It was the third night, I think, on which I had followed this device. I had got into the very depth of the Mysteries. My state of suspense was almost miserable. The night came. I only half undressed, and crept into bed. Two hours passed tediously away, but even then the party below did not break up, for the book was to be finished that night. The snow lay deep round the house; the snow laden wind moaned round the angle where my room was. At last came the sound for which my ear was

strained: the last

good-night was heard; the last door closed; the

last footstep died away; and all save the moaning wind was at rest.

Then up rose the little watcher, without stocking or shoe, clad only in a little petticoat, her frock having been taken off, and without any additional covering about her; holding a small piece of candle far above her head to light her through the long, wide, rambling passages, and down the immense old-fashioned staircase, with the windows now heaped in snow, at which she was often told the Banshee cried when the head of the house was to die-she steals along, her mind rivetted only on the book that lies in the deserted sitting-room at the other extremity of that great old house.

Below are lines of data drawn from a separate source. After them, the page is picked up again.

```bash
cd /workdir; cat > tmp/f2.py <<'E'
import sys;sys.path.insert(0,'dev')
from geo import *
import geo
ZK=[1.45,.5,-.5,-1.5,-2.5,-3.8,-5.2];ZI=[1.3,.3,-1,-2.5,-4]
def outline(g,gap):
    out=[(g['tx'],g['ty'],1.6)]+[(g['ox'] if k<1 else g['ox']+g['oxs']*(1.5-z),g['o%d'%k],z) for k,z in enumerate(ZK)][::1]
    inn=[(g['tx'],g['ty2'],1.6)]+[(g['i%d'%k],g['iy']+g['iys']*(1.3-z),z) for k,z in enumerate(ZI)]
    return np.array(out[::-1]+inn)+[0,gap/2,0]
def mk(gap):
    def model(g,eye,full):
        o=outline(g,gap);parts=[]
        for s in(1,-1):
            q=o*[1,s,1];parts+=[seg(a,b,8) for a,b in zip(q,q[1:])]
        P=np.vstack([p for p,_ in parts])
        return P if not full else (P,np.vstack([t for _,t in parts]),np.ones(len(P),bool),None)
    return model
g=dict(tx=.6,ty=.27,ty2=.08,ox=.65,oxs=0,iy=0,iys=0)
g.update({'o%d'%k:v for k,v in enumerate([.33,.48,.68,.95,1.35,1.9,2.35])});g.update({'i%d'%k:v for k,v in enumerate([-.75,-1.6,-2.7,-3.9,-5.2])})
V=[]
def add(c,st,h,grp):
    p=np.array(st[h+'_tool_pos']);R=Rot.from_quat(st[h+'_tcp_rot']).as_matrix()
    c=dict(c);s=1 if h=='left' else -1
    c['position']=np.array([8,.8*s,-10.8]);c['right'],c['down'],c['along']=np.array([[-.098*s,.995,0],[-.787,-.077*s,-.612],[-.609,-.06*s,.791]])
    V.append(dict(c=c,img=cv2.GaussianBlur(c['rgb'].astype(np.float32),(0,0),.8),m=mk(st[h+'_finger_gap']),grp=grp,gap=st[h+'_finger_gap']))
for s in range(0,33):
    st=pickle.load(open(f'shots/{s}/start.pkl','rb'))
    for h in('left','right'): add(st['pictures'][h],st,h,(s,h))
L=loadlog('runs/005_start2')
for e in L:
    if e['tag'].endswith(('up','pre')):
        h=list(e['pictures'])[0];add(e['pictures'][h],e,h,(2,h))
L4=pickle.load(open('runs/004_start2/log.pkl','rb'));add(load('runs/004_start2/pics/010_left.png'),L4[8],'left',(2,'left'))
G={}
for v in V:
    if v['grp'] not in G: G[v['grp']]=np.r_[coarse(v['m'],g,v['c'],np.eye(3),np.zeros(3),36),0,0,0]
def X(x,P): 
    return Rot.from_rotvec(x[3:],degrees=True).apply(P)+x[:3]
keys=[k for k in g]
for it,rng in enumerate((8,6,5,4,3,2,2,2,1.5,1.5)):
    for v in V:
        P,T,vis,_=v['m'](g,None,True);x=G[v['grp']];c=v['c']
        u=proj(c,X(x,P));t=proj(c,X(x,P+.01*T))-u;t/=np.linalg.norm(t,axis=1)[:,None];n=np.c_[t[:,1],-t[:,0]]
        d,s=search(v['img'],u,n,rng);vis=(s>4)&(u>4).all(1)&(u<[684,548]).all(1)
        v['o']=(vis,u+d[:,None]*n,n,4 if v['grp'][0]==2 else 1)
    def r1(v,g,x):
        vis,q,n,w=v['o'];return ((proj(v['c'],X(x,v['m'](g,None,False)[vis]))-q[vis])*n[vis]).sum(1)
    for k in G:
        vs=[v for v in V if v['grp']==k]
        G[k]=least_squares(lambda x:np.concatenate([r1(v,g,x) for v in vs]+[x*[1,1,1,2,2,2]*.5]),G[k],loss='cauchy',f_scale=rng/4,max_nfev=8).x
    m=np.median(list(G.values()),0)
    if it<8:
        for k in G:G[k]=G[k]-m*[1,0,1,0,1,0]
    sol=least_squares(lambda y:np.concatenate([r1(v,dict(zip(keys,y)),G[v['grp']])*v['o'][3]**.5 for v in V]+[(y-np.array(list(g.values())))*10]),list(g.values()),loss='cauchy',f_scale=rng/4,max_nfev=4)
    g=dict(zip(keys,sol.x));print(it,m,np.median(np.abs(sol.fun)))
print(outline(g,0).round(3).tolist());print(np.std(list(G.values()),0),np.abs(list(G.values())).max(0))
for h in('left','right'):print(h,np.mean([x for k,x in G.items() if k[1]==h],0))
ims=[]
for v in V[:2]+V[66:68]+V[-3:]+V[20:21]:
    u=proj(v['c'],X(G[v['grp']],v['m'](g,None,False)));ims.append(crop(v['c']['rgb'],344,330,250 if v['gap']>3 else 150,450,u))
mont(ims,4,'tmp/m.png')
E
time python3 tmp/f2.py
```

Still does the vision pass before me, almost ghost-like, of a form that I cannot believe once was mine. A little half-dressed shivering thing, with bare neck, arms, and feet, peering into the darkness before it, as the cold frosty air dimmed the feeble light she held as high as she could above her head.

The great hall at the foot of the staircase is like a partially seen vault, its quaint old portraits seeming half alive in the glimmering light. And slowly, doubtfully, staringly, the little figure

moves on, passes through the wide and lofty hall, lofty almost as the house itself, passes through the large silent rooms, and enters the farthest off-the winter sitting-room.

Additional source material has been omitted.